Google, Haïti et papy Sarkozy

« La France imagine à contre-cœur Google comme un partenaire», titre le New York Times. L’article évoque  les projets de partenariat avec la firme californienne pour accéler le développement d’une bibliothèque numérique française, ainsi que l’annonce du Ministre de la Culture Frédéric Mitterrand d’une visite prochaine au siège de Google pour négocier les points de désaccord.

Si les difficultés de Google en France sont moindres qu’en Chine (l’entreprise pourrait bien quitter le pays pour ne pas devoir appliquer la censure), l’entreprise a bien du mal à composer avec les sensibilités hexagonales. « Google est très populaire auprès des utilisateurs d’Internet en France, où il contrôle 80% du marché des moteurs de recherches. Mais l’élite française n’a jamais été très accueillante parce que l’omni-présence de Google est l’aveu de la dépendance française envers l’entreprise pour développement des médias numériques». Le journal cite le ministre qui a dit qu’il ne voulait pas que cela devienne la dernière d’une longue série de disputes franco-américaines «même si elles sont empreintes du charme surrané de Saint-Germain-des-Prés”. Le problème de Gallica, la bibliothèque numérique française, est apparemment un problème de taille selon le journal : 145 000 ouvrages contre plus de 10 millions pour Google Books, comme le souligne le rapport Tessier sur la numérisation du patrimoine. Si Google apprécie “l’esprit de coopération”, le journal rapporte que le géant n’est pas d’accord sur l’idée émise par le rapport d’un impôt sur la publicité sur Internet, qui serait un frein à l’innovation.

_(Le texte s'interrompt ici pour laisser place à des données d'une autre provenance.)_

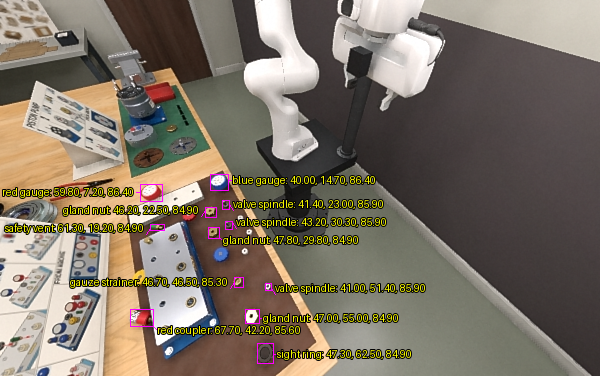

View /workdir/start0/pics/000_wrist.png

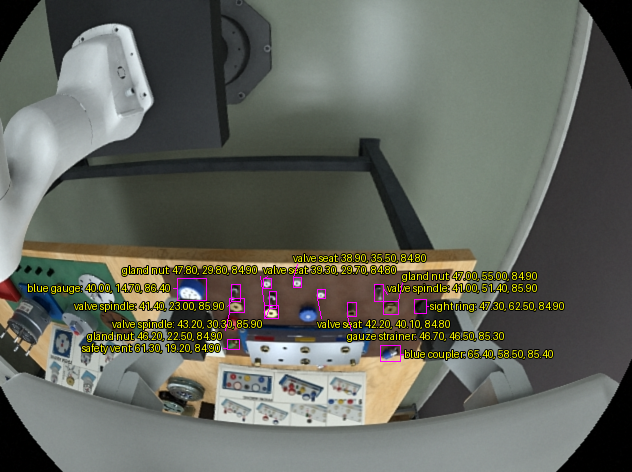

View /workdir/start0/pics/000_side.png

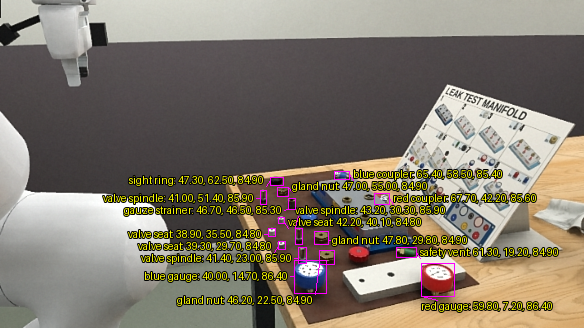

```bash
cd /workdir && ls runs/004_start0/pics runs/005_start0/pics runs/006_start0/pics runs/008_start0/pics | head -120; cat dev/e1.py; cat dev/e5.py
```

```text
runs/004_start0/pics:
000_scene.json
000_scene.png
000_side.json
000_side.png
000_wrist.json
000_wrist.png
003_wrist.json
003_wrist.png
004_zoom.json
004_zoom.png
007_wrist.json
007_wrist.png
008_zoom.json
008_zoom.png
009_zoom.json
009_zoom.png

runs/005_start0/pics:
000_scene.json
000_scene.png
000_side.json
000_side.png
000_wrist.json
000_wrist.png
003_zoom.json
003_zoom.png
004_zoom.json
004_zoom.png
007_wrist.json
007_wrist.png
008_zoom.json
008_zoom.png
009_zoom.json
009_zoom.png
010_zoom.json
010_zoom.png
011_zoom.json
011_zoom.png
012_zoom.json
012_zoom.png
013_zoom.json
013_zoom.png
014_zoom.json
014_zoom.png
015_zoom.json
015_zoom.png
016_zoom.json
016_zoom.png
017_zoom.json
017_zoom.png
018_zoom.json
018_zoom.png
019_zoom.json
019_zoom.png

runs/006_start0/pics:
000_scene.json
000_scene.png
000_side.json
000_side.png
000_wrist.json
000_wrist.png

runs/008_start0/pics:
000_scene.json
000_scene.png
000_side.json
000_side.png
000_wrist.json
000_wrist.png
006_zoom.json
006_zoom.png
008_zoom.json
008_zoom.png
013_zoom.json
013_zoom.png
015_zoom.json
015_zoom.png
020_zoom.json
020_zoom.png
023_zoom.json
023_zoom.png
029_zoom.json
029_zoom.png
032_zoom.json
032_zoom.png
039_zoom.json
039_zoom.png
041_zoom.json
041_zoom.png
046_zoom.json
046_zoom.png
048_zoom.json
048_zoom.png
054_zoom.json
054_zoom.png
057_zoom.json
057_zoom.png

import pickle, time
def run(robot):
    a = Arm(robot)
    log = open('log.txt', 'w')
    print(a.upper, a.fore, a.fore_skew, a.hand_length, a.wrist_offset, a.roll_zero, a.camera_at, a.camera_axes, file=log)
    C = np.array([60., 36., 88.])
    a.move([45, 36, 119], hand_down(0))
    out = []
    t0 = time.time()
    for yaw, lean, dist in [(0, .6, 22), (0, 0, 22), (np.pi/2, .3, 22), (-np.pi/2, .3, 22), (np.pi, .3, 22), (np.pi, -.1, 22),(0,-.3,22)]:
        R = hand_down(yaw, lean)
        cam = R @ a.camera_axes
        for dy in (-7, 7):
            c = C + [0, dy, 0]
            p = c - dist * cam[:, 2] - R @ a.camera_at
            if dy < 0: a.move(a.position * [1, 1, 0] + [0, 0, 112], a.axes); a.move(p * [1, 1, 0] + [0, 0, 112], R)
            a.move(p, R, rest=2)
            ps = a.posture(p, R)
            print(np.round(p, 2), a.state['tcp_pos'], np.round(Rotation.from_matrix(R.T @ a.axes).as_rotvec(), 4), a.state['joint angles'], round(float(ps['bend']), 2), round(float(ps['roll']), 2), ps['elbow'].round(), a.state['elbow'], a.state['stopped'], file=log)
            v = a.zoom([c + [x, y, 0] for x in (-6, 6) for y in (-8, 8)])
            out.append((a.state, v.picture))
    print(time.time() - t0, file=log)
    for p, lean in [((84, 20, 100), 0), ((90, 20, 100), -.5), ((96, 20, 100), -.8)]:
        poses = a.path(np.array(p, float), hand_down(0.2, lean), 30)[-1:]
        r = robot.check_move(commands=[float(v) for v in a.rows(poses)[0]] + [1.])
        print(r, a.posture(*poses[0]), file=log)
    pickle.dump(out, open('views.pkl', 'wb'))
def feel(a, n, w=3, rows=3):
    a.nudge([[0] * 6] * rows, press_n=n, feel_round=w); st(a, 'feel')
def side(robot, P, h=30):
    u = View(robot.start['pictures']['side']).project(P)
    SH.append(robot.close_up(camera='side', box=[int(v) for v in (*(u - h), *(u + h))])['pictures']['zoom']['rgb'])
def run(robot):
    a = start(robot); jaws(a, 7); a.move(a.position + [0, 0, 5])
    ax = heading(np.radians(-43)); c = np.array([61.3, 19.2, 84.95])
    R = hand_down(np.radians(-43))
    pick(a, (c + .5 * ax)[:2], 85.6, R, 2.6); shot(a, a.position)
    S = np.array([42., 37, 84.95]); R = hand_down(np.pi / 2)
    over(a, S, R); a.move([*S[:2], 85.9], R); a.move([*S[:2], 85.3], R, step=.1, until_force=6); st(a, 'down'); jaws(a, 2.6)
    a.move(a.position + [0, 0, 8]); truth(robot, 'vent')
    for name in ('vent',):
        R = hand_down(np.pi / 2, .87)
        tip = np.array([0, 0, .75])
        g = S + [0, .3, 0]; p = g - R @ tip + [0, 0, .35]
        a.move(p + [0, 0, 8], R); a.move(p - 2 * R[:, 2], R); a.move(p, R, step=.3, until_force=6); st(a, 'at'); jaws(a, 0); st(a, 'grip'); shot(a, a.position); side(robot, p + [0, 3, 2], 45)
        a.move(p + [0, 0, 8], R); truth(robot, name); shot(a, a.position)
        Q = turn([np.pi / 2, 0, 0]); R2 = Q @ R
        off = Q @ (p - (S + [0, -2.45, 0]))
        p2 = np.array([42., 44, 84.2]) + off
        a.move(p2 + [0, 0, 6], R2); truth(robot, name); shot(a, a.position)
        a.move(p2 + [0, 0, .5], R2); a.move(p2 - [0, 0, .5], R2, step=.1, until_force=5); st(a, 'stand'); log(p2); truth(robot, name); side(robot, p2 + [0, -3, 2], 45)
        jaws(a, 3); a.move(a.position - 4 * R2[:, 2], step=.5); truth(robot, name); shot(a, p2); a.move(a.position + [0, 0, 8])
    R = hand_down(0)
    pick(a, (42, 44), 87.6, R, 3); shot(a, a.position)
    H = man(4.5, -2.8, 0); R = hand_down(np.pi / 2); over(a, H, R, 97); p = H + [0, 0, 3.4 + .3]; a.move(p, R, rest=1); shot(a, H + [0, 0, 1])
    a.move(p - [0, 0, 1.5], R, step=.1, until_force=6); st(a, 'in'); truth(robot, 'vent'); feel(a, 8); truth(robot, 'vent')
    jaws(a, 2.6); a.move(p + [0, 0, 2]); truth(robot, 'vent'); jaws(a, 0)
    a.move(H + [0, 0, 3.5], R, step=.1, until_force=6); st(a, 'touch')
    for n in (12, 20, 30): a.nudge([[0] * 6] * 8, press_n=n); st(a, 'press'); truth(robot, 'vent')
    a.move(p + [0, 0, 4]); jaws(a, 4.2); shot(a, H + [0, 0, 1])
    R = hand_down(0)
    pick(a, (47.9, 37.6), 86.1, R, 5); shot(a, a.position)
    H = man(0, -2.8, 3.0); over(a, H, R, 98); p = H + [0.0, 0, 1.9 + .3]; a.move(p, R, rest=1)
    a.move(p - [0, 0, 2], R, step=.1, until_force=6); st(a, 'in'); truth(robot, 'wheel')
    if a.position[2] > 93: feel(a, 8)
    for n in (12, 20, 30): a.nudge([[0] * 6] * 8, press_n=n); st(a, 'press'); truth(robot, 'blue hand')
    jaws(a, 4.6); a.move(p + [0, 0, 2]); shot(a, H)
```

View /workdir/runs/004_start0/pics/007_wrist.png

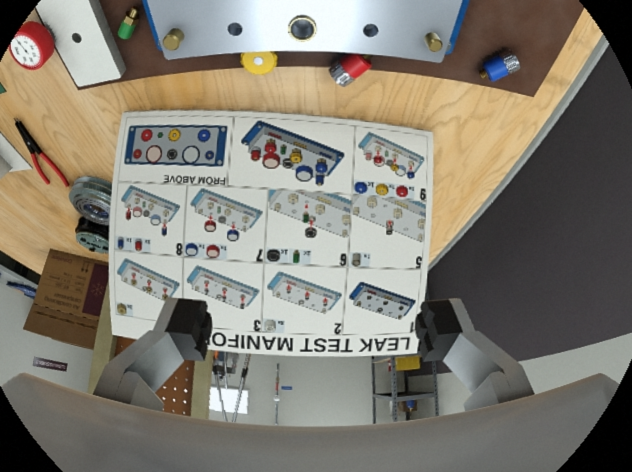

L’aide à Haïti : un test pour l’Europe. “Les efforts pour aider les victimes du tremblement de terre à Haïti représentent un premier test pour la nouvelle structure de politique étrangère européenne[…]”, lit-on dans le New York Times. Le poste de haut réprésentant de l’Union a été crée par le traité de Lisbonne entré en vigueur en 2009. Si la nomination de Catherine Ashton à la tête de la diplomatie européenne doit encore être approuvée par le Parlement Européen, elle a agi comme le principal coordinateur de l’Union, échangeant avec le Secrétaire Général de l’ONU Ban Ki-Moon, et la Secretaire d’Etat Hillary Clinton.

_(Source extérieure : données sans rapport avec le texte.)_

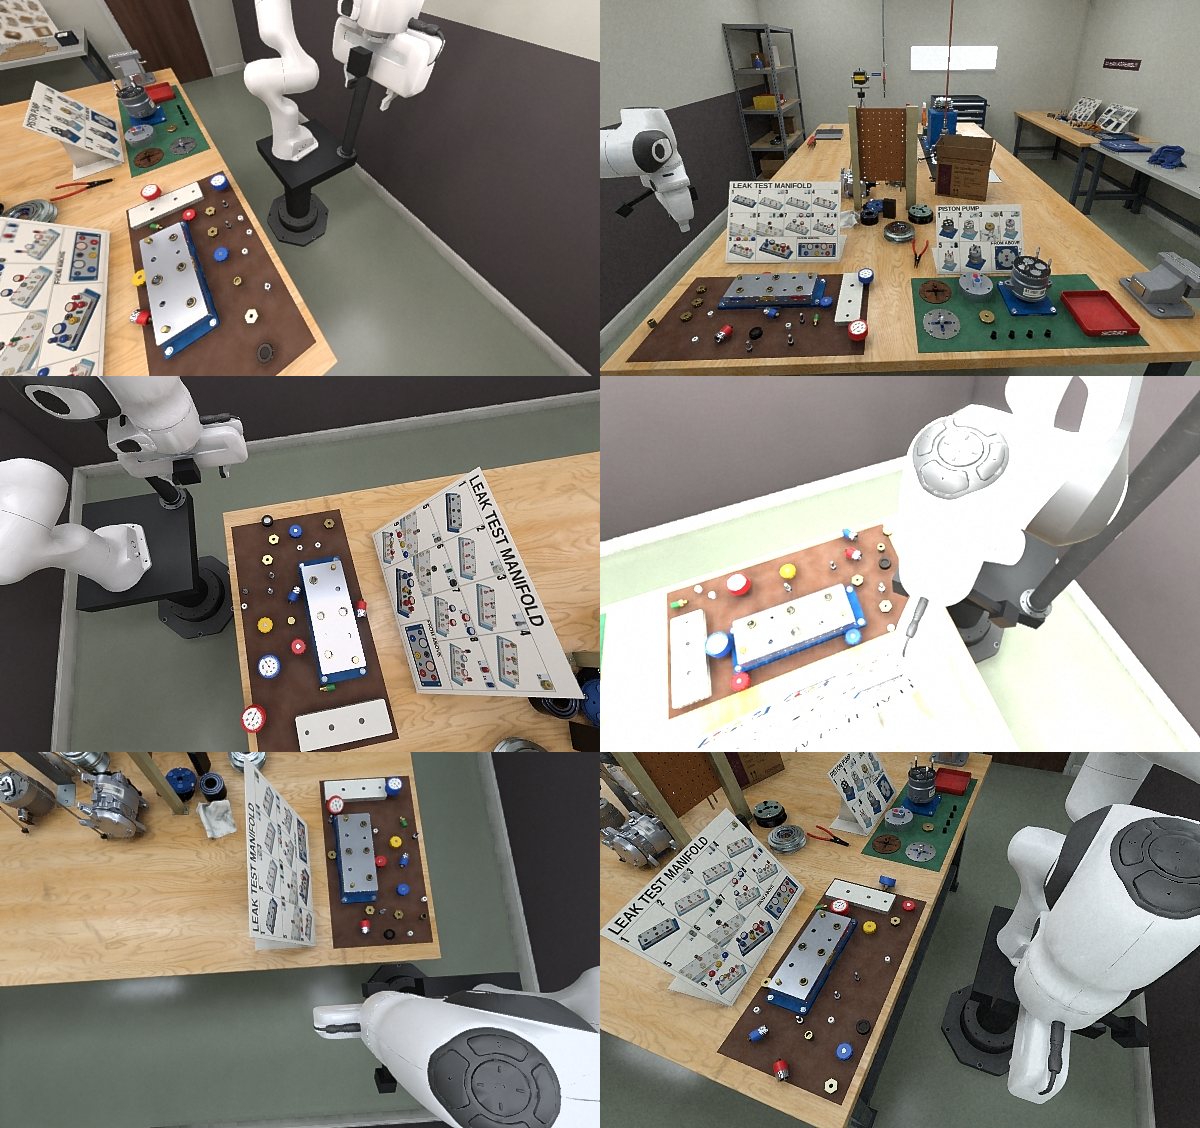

Les pays européens se sont engagés : 6 millions de pounds de la Grande Bretagne, 3 millions d’euros de l’Espagne, 3 millions euros de la Commission européenne, 2 millions euros de la Hollande, et 1,5 millions euros de l’Allemagne. Quant à la France, “[elle] a tenté de prendre la tête de l’aide en annonçant des initiatives pour le pays”, écrit le journaliste. Elle a notamment demandé aux membres du Club de Paris, le club de pays créditeur, d’accélerer l’annulation de la dette d’Haïti. Nicolas Sarkozy a aussi proposé la tenue d’une conférence internationale sur la reconstruction et a dit qu’il se rendrait sur l’île dans les prochaines semaines. Dans une tribune publiée dans l’édition du Washington Post de samedi, le Ministre des Affaires étrangères Bernard Kouchner a donné plus de détails sur cette conférence qui sera tenue notamment par les Etats-Unis, le Brésil, le Canada, la Commission européenne.

Nicolas Sarkozy est désormais grand-père. Une dépêche de l’Associated Press reprise notamment dans le Washington Post et le New York Times annonce la naissance d’un petit Solal mercredi 14 Janvier à Neuilly-Sur-Seine. Il est le fils de Jean Sarkozy, 23 ans et de Jessica Sebaoun-Darty, l’héritière du groupe éléctronique Darty.